El Gobierno hizo su parte. Con firmeza, el Presidente desplegó en la última semana medidas para hacer frente a la propagación del virus, hasta ordenar el "aislamiento social preventivo y obligatorio". Compartió las decisiones con sus funcionarios, un equipo de expertos y representantes de la oposición, junto a quienes comunicó las medidas. En esto, la dirigencia se puso a la altura de la crisis, superando las disputas mezquinas tan habituales aquí. Parece que la clase política ha depuesto, ante semejante enemigo, la búsqueda del beneficio faccioso o personal y procura en conjunto el bien de la población. Mantener este entendimiento y este modo democrático de toma de decisiones –que confieren autoridad al Presidente y a los que tienen responsabilidades de conducción– será esencial para evitar el pánico entre la gente si las cosas, como anticipan, se ponen más feas.
La crisis también ofrece una oportunidad para que los argentinos de a pie nos reconozcamos en nuestra mejor versión. Tenemos una sociedad poco afecta a las reglas, en la que la avivada o la trampa para salvarse a costa de los demás es práctica instalada. Aquí la transgresión imbécil promovida por la publicidad y por falsos referentes es celebrada e imitada como el colmo de la independencia. Salirse del molde, aunque sea a través de un lugar común, es cool. Las reglas están muy bien para los demás, pero no para mí. La trama social se resquebraja cuando los que piensan así son mayoría. A ver si esta vez nos atrevemos a ser distintos en serio, porque eso es lo que reclama el tamaño de la amenaza. La grandeza está en no sentirnos más que el resto y en subordinar nuestra pretendida espontaneidad o nuestro capricho al interés comunitario, como uno más que cumple con su parte. La crisis va a poner a prueba esta capacidad y en ella está en juego la posibilidad de preservarnos ante el virus.

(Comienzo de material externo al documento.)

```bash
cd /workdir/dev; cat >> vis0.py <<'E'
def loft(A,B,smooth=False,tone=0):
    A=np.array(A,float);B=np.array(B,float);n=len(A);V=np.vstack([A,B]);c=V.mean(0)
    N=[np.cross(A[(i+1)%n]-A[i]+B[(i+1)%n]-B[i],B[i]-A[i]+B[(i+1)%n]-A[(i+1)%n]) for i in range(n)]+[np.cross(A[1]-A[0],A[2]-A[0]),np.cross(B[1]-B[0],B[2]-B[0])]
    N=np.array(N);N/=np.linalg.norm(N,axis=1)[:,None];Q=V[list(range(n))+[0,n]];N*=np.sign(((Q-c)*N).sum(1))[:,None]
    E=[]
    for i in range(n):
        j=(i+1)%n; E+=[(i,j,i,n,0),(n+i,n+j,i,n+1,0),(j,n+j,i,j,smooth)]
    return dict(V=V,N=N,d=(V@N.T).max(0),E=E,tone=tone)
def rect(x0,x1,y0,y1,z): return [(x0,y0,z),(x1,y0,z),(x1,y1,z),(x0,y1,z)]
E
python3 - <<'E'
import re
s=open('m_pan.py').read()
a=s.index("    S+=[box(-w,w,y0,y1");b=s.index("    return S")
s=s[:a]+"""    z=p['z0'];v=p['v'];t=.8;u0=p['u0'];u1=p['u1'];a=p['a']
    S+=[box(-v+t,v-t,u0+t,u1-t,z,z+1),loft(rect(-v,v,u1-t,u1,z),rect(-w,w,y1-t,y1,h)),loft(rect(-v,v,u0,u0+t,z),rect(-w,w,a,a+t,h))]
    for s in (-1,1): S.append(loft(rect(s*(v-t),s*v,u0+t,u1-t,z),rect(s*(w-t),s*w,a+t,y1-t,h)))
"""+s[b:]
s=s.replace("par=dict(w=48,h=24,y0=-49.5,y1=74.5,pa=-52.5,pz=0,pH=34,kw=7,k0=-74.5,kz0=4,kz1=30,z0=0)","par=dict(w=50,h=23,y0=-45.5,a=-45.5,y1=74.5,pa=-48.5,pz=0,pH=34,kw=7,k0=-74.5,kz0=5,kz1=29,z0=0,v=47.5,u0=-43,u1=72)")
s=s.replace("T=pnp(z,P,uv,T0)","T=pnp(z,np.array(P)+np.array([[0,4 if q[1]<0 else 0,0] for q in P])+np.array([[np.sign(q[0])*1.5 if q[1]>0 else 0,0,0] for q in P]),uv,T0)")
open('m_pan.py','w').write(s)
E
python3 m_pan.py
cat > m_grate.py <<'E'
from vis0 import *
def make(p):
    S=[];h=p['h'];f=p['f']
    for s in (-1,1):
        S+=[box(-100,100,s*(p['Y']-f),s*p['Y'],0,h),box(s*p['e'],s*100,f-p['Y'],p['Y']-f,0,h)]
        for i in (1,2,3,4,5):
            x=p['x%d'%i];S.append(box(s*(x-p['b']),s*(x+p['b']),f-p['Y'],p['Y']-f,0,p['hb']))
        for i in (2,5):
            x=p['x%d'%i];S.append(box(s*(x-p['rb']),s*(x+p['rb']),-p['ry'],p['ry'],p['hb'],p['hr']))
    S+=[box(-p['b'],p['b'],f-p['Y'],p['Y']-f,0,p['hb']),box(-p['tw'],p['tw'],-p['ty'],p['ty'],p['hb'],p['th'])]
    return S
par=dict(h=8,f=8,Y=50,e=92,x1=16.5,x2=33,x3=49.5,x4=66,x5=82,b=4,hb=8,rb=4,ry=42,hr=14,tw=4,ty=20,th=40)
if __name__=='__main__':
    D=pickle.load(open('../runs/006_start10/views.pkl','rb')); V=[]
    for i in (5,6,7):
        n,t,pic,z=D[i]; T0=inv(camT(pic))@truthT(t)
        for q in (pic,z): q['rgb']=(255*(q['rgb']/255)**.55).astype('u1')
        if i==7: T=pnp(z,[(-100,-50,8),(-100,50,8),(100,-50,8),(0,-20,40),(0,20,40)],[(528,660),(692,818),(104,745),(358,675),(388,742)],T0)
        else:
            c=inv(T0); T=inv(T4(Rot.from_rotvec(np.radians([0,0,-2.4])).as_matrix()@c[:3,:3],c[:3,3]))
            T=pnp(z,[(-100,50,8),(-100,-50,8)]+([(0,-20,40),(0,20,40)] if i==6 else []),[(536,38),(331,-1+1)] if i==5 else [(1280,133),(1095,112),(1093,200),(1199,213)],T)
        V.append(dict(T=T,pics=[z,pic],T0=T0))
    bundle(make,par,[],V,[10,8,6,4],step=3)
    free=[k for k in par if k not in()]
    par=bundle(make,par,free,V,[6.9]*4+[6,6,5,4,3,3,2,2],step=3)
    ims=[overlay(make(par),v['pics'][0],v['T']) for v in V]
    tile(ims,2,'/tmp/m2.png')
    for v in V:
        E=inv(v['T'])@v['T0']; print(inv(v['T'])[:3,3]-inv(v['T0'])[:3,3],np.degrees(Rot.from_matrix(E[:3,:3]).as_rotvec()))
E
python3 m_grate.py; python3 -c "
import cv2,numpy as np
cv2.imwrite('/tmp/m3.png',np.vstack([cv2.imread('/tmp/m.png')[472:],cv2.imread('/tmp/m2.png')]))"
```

Además de conductas individuales, es esperable que la pandemia cambie el mundo tal como lo conocemos, y en distintos aspectos. Debería ser así, si al final, tras haberla superado, aprendemos algo de ella. ¿O volveremos a subirnos al carro con la quinta a fondo, en ese vértigo sin destino en el que depredamos el planeta para aumentar una producción que solo deriva en una brecha cada vez mayor sin acabar nunca con la peste de la pobreza? El coronavirus ha puesto en cuestión las formas que ha ido adoptando la globalización, sobre todo en su aspecto económico y financiero. Y, en plena era de líderes ególatras hasta la patología, nos obliga a reconocernos vulnerables. A mostrarnos más humildes frente a la naturaleza, de la que somos parte. La pandemia golpea a todo el globo, desde los países más débiles hasta los más fuertes. Estamos todos en la misma, como nunca antes. Otra paradoja de esta inmensa crisis: en este distanciamiento necesario, lo que nos separa es también lo que nos une.